No więc jest oto ten pozbawiony głębszego sensu sernik! Ale można przynajmniej wypełnić nim pustkę towarzyszącą zwykle kawie! Ma ON długą historię i chyba żadne moje danie nie przeszło takiej metamorfozy. Najwięcej prób poświęciłam na dobór sera, aż doszło do spotkania trzech - jednego Polaka i dwóch Włochów! Do kupienia w każdym supermarkecie. Zmniejszałam też liczbę jajek z sześciu do czterech i najbardziej ryzykowne posunięcie - rezygnacja z dodawania roztopionego masła. Dodatek kurkumy, to już tylko wykrzyknik! W efekcie mamy delikatną, puszystą i wilgotną strukturę w kolorze kaczuszki. To dzięki kurkumie!

Nie bójcie się kurkumy! W tych proporcjach nie daje smaku, tylko kolor! Ale ma też olbrzymią moc leczniczą i profilaktyczną w tylu obszarach, że nie sposób o tym pisać przy tak banalnej okazji jak sernik! Dość, że ostatnio dodaje kurkumę gdzie się da! Pamiętacie, że była w kluseczkach dyniowych?

Jeszcze słowo o rodzynkach! Patent Pana Domu! Zalewa rodzynki koniakiem albo brandy i zamyka w słoiku. Po kilku dniach, powiedzmy bliżej tygodnia, rodzynki nasączają się alkoholem i pęcznieją! Są genialne do ciast, deserów i owoców!Można je przechowywać w ten sposób w nieskończoność, bo alkohol konserwuje. W miarę ubywania, można dodawać nowe rodzynki i dolewać alkoholu! 
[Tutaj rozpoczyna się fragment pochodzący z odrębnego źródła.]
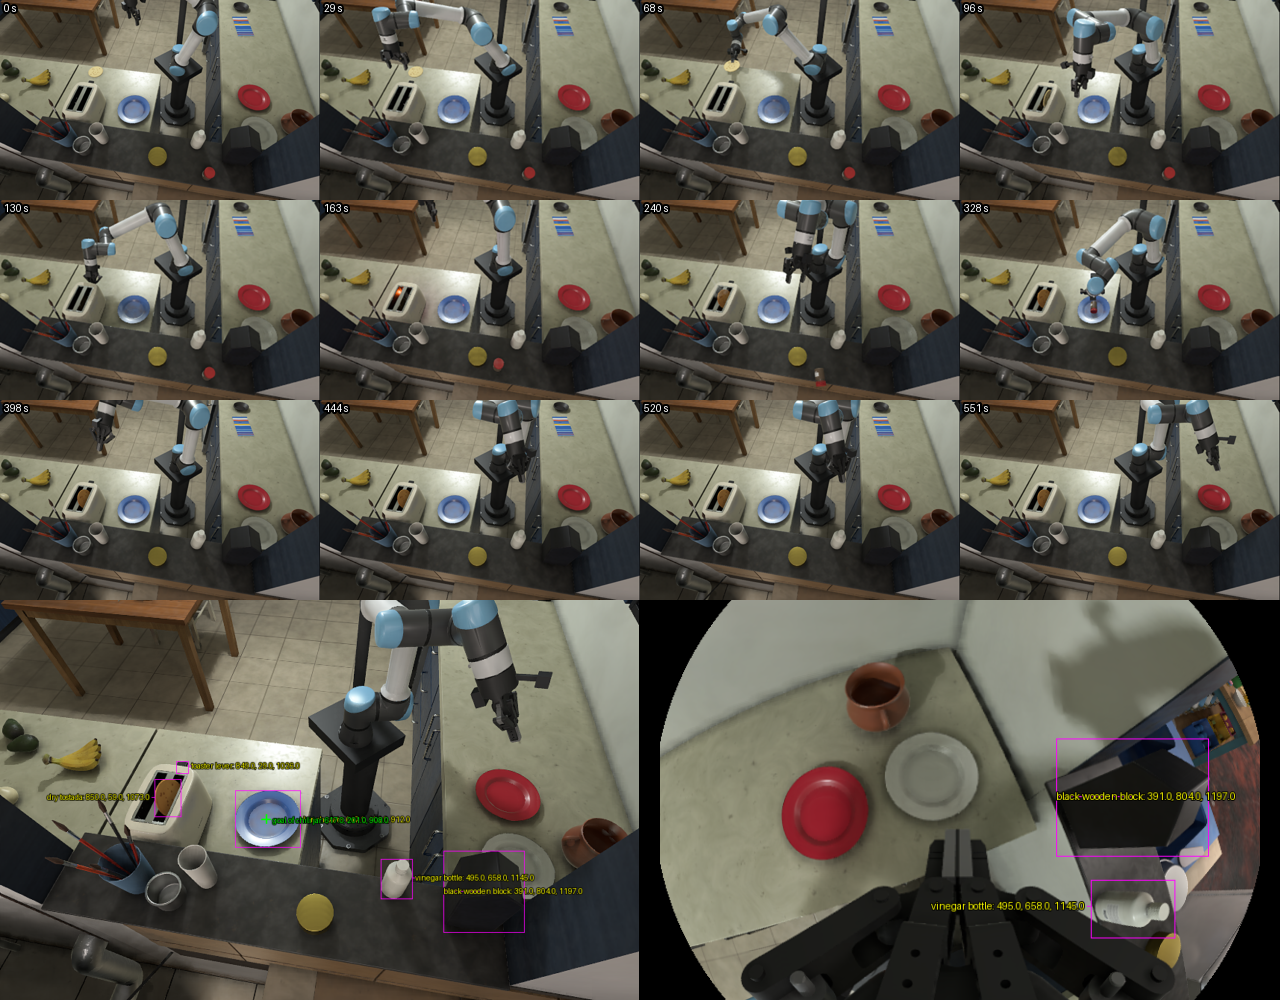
Aha, wybaczcie mi tę hipisowską dekorację! Aśka Olech - „Moja Guru” od spraw estetycznych na mnie krzyczy! A to że zbyt symetrycznie, a to że ogonki od malin na talerzu, a to że kwiatów za dużo! Ale co ja na to poradzę, że kocham kwiaty ;o) Te dalie nadal kwitną pod oknem, jakby nie wiedziały, że lato się skończyło!



Sernik

Składniki:

1 kostka twarogu półtłustego 200 gr
1 pudełko mascarpone 250 gr
1 pudełko ricotty 250 gr
4 jajka
200 gr nierafinowanego cukru trzcinowego (czyli ok. 2/3 szklanki)
1 opakowanie budyniu śmietankowego bez cukru
2 łyżeczki zmielonej kurkumy
rodzynki
migdały
i co tam jeszcze lubicie - może skórka pomarańczowa?

Wykonanie:

Cukier utrzeć z żółtkami. Dodać pokruszoną kostkę twarogu i dobrze zmiksować. Miksując, stopniowo dodawać budyń w proszku, żeby nie zrobiły się grudki. Dodać ricottę i mascarpone oraz kurkumę. Białka ubić na sztywno i delikatnie wmieszać w masę serową. Dodać bakalie. Tortownicę nasmarować masłem i wyłożyć do niej masę. Do nagrzanego na 160 stopni piekarnika (grzanie góra - dół) wstawić sernik i piec ok 1 godziny. Zmniejszyć temperaturę do 140 stopni i piec jeszcze pół godziny. Trzeba pilnować, żeby sernik za bardzo nie zbrązowiał. Fine tuning temperatury i czasu zależy od piekarnika. Po upieczeniu nie otwierać piekarnika aż do całkowitego wystudzenia. Ja zwykle piekę wieczorem i wyjmuję rano! Musi być sukces!



5 komentarzy:

  1. Kózko- >>>budyń<<< jako pulpa, czy proszek? A i >>>twaróg<<< sprzedają u nas w kostkach wielkości klasycznej kostki masła, czyli 200g i w paczkach kilogramowych, także wiesz...

    OdpowiedzUsuń
    Odpowiedzi
    1. Słuszne uwagi Elzo! Budyń w proszku naturalnie, a kostka sera 200 gr. Już wprowadziłam zmiany w tekście! Txh!

      Usuń
  2. Zrobię, zrobię, bo łatwo mi to wygląda!!!
    A co do comfort food...babcine pierogi z cielęciną!! Ach, gdzież one,gdzież...
    I o rodzynkach mi przypomniałaś, widzisz.
    Już zalewam.
    Aga Jaga

    OdpowiedzUsuń
  3. Zawsze do usług! Tylko do cielęciny nie będę z Tobą wzdychała, bo to dla mnie cielątko jest śliczne! ;o)

    OdpowiedzUsuń
  4. No, dla mnie też już od dawna....ale wtedy...cóż,człowiek był młody i głupi. Wspomnienia pachną słodko, najsłodziej!